Italian National Blood Centre, National Institute of Health, Rome, Italy.
Department of Haematology and Transfusion Medicine, "Carlo Poma" Hospital, Mantua, Italy.
Blood Transfus. 2019 Sep;17(5):357-367. doi: 10.2450/2019.0177-19.
The aim of this systematic review and meta-analysis was to evaluate the benefit of platelet rich plasma (PRP) in oral surgery.
We performed a systematic search of the literature. The GRADE system was used to assess the certainty of the body of evidence.

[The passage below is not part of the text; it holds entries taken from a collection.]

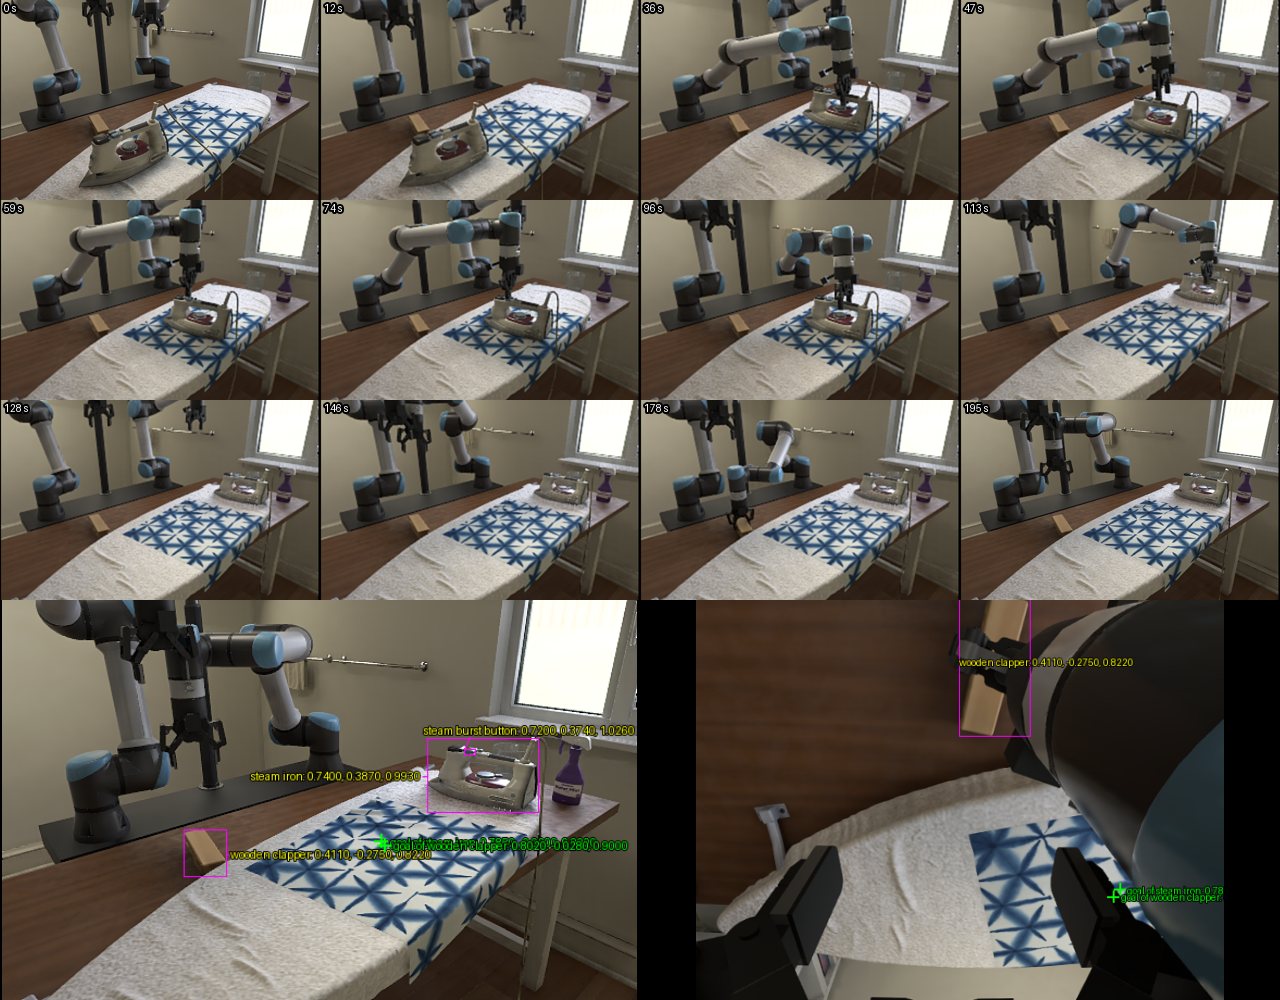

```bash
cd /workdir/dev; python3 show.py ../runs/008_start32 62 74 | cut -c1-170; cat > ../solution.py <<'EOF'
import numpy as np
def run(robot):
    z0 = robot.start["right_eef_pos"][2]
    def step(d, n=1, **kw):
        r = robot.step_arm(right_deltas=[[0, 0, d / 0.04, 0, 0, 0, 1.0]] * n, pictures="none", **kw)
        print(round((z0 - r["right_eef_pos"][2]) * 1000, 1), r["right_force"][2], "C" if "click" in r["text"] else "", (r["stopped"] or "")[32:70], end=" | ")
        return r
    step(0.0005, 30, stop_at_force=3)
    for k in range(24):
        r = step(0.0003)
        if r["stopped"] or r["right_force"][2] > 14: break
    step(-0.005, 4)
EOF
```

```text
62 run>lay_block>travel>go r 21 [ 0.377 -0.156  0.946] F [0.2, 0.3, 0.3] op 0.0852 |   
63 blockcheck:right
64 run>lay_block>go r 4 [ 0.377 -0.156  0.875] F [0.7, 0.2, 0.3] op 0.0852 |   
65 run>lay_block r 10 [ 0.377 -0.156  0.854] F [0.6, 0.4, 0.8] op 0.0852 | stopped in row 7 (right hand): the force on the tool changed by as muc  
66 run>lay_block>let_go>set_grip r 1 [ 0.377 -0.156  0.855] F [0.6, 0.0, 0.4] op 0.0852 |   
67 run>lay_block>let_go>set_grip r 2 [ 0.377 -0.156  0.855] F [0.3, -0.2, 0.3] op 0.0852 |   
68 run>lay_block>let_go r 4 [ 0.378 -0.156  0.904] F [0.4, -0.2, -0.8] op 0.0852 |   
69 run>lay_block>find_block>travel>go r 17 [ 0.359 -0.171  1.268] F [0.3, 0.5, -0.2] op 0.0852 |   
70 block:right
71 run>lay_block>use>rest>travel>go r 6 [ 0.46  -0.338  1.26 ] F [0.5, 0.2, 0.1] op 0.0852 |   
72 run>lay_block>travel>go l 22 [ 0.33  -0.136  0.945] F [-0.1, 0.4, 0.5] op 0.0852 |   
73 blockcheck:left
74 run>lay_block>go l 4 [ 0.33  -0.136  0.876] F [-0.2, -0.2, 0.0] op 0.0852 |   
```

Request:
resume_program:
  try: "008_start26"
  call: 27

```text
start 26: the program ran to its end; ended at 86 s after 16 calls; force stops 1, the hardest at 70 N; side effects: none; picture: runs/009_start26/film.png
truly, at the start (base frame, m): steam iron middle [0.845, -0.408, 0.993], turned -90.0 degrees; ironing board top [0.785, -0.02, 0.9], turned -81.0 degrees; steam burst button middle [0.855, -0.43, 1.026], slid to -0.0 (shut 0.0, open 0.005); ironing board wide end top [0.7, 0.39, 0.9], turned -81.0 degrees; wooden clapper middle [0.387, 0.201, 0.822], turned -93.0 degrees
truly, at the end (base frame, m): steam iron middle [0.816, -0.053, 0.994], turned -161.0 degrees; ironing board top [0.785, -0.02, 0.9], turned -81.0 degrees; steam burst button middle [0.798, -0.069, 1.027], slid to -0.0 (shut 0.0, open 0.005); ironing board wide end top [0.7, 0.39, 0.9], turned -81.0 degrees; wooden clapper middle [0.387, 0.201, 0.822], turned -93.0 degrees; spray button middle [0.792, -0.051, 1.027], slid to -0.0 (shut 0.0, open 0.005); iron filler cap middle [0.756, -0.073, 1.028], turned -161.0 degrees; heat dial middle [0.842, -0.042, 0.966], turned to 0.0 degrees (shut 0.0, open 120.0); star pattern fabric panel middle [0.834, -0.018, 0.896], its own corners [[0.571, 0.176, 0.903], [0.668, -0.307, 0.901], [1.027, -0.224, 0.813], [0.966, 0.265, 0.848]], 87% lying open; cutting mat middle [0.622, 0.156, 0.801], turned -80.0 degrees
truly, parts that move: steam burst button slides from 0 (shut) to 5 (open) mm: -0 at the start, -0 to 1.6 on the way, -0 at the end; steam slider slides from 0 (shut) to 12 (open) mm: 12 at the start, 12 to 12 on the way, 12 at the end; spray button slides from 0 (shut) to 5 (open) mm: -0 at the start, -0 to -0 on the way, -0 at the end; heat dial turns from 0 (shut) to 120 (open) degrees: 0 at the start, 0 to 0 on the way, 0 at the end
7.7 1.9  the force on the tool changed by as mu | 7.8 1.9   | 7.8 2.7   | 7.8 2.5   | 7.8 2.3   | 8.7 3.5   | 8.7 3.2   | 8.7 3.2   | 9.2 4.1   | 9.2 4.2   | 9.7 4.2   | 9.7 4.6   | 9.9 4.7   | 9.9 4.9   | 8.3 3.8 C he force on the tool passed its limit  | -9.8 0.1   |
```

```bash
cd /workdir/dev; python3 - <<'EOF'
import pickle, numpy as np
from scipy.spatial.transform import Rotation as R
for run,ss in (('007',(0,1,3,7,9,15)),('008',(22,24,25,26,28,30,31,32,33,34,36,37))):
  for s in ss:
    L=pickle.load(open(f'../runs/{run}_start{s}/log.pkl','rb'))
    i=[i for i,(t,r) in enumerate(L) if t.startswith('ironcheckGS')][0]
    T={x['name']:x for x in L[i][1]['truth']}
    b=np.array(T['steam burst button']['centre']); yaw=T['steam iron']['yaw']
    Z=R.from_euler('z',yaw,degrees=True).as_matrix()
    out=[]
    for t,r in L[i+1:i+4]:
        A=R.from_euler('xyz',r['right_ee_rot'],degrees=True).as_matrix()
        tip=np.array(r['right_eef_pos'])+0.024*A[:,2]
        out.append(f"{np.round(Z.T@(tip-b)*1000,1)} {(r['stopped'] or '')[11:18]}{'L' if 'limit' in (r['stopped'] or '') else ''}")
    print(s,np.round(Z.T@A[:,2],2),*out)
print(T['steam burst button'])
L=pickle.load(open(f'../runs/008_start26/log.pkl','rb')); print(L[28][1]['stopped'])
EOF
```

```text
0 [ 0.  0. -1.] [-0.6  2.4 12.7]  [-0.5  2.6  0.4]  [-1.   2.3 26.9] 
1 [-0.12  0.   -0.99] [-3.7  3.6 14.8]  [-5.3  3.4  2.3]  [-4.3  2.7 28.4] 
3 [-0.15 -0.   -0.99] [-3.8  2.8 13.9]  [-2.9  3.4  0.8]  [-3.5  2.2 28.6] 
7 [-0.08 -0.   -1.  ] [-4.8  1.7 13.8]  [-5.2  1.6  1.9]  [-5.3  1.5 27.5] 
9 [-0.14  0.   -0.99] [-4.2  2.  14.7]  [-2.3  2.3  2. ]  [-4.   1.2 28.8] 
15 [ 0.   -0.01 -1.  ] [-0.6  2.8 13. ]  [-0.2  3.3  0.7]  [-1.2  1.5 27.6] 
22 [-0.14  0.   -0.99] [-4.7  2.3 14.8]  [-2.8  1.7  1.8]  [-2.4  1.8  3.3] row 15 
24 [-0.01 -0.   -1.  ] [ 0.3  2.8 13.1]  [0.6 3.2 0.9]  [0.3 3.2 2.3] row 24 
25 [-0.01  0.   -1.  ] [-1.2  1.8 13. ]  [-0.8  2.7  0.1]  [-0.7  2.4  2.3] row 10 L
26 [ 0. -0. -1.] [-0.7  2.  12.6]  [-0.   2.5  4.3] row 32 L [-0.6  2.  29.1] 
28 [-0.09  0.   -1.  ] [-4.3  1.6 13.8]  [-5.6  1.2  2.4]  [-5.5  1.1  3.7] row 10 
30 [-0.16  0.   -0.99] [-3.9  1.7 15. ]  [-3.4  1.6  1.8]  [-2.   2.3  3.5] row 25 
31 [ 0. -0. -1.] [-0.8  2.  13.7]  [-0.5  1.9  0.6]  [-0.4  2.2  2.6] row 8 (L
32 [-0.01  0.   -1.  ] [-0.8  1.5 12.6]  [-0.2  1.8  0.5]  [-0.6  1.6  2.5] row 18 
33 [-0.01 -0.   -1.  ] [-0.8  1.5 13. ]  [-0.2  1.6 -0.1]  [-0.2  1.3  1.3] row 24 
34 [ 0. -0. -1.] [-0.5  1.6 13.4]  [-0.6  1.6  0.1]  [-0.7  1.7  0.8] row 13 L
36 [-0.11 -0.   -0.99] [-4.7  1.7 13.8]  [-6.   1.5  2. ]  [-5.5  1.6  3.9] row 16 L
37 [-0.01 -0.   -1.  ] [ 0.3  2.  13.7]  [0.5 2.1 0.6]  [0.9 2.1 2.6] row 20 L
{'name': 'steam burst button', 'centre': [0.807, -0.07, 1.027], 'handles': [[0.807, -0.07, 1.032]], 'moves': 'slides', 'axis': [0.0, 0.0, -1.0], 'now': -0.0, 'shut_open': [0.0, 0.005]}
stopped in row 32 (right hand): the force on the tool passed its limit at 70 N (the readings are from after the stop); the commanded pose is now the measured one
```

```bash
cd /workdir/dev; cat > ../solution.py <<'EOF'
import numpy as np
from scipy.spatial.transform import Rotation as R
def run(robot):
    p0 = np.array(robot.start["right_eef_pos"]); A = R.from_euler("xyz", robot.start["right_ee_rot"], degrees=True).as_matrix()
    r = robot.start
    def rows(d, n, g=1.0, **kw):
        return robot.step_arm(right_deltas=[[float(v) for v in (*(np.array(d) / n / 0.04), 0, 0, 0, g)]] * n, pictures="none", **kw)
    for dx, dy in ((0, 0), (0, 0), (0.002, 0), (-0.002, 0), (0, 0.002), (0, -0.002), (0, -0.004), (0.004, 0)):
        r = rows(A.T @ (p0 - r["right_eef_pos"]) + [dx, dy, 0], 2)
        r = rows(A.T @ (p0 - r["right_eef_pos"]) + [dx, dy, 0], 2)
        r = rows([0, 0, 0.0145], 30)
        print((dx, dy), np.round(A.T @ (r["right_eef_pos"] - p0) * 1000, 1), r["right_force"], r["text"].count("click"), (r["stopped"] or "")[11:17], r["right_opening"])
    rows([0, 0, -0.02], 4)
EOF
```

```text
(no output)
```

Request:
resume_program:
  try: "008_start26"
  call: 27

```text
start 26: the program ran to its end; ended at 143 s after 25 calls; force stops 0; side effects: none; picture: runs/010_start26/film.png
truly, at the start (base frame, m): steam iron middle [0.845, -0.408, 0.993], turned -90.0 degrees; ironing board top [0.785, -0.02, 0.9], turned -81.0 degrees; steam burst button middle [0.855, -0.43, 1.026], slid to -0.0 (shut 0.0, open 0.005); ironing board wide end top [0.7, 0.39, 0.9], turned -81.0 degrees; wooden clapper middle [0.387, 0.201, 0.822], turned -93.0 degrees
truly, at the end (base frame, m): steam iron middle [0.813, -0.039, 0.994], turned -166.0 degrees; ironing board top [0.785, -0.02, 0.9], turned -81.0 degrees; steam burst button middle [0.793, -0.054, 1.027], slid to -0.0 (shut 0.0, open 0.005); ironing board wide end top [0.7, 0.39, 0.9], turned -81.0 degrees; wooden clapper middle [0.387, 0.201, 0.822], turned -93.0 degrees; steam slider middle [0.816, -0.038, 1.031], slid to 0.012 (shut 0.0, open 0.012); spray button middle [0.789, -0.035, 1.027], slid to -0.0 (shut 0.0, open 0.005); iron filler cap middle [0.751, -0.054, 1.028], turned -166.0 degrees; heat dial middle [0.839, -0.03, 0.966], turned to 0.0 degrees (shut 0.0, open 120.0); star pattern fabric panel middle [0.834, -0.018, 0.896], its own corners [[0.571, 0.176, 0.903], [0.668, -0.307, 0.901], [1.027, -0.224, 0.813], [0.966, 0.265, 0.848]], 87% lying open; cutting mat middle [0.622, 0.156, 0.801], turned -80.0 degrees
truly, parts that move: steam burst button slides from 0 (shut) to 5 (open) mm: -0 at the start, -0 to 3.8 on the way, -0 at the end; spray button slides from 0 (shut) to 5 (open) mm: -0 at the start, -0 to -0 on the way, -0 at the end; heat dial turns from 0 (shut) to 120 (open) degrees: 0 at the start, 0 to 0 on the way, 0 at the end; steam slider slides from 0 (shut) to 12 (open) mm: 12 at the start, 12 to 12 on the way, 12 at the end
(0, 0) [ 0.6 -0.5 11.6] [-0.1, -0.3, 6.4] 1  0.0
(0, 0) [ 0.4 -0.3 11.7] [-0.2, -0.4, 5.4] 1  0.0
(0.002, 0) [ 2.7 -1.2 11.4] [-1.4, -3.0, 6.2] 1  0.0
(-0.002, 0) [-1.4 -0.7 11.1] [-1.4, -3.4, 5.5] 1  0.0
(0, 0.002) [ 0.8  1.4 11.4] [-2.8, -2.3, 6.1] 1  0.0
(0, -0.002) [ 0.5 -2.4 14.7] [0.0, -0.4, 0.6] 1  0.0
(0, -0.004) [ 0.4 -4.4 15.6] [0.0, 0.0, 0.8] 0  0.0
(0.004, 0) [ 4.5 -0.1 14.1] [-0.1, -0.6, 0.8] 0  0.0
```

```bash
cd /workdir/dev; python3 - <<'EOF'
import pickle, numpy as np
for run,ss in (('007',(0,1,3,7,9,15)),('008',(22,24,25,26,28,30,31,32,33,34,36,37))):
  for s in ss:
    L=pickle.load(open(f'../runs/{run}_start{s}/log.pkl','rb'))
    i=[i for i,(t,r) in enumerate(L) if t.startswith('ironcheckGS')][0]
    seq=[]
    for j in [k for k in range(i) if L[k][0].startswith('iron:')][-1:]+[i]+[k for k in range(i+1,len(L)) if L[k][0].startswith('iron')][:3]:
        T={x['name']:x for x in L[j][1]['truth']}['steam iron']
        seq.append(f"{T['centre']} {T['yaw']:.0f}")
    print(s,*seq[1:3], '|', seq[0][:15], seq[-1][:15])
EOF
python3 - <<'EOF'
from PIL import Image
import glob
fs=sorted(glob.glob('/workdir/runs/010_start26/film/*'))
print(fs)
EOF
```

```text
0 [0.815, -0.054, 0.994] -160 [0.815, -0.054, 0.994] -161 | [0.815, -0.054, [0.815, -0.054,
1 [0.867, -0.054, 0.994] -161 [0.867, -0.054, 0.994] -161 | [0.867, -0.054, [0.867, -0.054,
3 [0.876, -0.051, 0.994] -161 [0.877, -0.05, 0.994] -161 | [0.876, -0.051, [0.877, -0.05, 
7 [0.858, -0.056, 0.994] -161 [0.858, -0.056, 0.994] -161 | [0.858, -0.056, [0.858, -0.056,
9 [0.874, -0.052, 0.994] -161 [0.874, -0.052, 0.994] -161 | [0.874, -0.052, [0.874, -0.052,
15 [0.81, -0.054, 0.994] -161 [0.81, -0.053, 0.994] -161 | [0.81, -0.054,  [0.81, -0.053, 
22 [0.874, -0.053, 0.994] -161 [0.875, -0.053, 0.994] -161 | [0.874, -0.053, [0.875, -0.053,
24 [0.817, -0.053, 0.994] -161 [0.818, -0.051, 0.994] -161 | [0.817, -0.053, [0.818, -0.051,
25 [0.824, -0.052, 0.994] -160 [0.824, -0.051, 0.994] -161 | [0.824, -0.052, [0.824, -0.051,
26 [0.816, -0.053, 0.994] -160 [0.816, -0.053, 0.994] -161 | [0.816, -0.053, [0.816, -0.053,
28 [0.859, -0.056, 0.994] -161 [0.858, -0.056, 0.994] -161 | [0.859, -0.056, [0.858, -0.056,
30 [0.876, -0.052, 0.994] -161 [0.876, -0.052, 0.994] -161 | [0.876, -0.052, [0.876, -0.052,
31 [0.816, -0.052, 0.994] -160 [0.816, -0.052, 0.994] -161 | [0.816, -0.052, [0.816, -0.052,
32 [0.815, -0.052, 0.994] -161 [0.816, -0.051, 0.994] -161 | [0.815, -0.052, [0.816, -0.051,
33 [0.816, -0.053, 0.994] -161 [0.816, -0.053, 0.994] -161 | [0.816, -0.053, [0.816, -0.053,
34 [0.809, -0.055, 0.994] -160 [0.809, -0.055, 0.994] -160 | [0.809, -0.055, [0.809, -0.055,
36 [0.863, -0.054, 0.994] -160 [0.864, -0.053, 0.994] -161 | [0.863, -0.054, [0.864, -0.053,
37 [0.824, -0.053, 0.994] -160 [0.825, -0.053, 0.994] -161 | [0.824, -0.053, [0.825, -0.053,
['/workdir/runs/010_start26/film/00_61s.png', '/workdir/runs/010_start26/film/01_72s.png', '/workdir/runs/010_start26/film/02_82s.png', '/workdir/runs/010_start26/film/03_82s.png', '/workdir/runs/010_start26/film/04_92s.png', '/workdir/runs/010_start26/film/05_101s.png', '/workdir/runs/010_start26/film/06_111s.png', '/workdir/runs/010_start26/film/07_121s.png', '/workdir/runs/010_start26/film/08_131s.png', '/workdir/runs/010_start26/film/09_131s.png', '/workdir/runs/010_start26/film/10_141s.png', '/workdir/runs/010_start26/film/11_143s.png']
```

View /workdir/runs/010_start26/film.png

We found 21 randomised controlled trials that met our inclusion criteria: 12 studies included patients with periodontal defects, five studies focused on healing of extraction sockets, three studies on sinus lift augmentation, and one study on periapical osseous defects. However, for the quantitative synthesis (meta-analysis), we evaluated "periodontal defects" studies only, since for other clinical contexts the number of studies were too low and the procedural heterogeneity was too high to allow pooling of data. PRP-containing regimens were compared to non-PRP-containing regimens. Primary outcomes for the evaluation of periodontal defects were probing depths, clinical attachment level, gingival recession, and radiographic bone defect. It is not usually clear whether or not the use of PRP compared to controls affects "probing depth" at long-term follow up; the between group differences were small and unlikely to be of clinical importance (i.e., very low quality of evidence). For the other outcomes analysed ("clinical attachment levels", "gingival recession", "bony defect"), we observed a very slight marginal clinical benefit of PRP compared to controls. The available evidence for these comparisons was rated as low quality as most of the studies selected showed inconsistency, imprecision, and risk of bias.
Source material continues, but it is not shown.